En clair, il n’est plus tant demandé au juge de rechercher si les parcelles ont elles-mêmes un caractère agricole, mais si les abords de celles-ci ont un caractère agricole avéré, en cohérence avec les autres documents du PLU (PADD notamment). Au cas présent, l’une des parcelles avait le profil suivant et a été classée en zone agricole :

Sans trucage. L’on distingue nettement qu’il s’agit d’un site industriel, minéralisé, occupé et bâti. Cette position ne manque pas de surprendre pour au moins trois raisons.

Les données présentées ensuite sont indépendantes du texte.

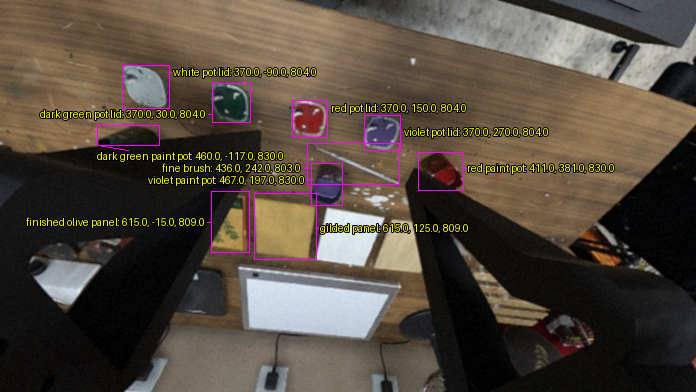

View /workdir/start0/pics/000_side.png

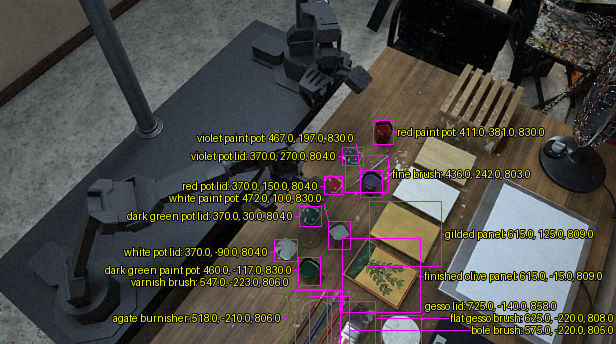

D’une part, le Conseil d’État se livre à une approche globale et générale d’un classement, sans tenir compte des spécificités propres de la parcelle concernée. Mais au risque de gommer toute forme de nuance. D’autre part, le Conseil d’État opte pour la subjectivisation du choix d’un zonage en le réduisant au bienfondé de la justification contenue aux documents du PLU. Néanmoins, c’est ici réduire le choix d’un zonage à un problème formelle et peu ou prou déconnecté du territoire. Enfin, l’on s’interrogera sur la place laissée à l’erreur manifeste d’appréciation en matière de zonage, qui semble subrepticement substituée par un contrôle infra-minimum…voire aucun contrôle du tout.

Bref, tout est agricole, rien n’est agricole ?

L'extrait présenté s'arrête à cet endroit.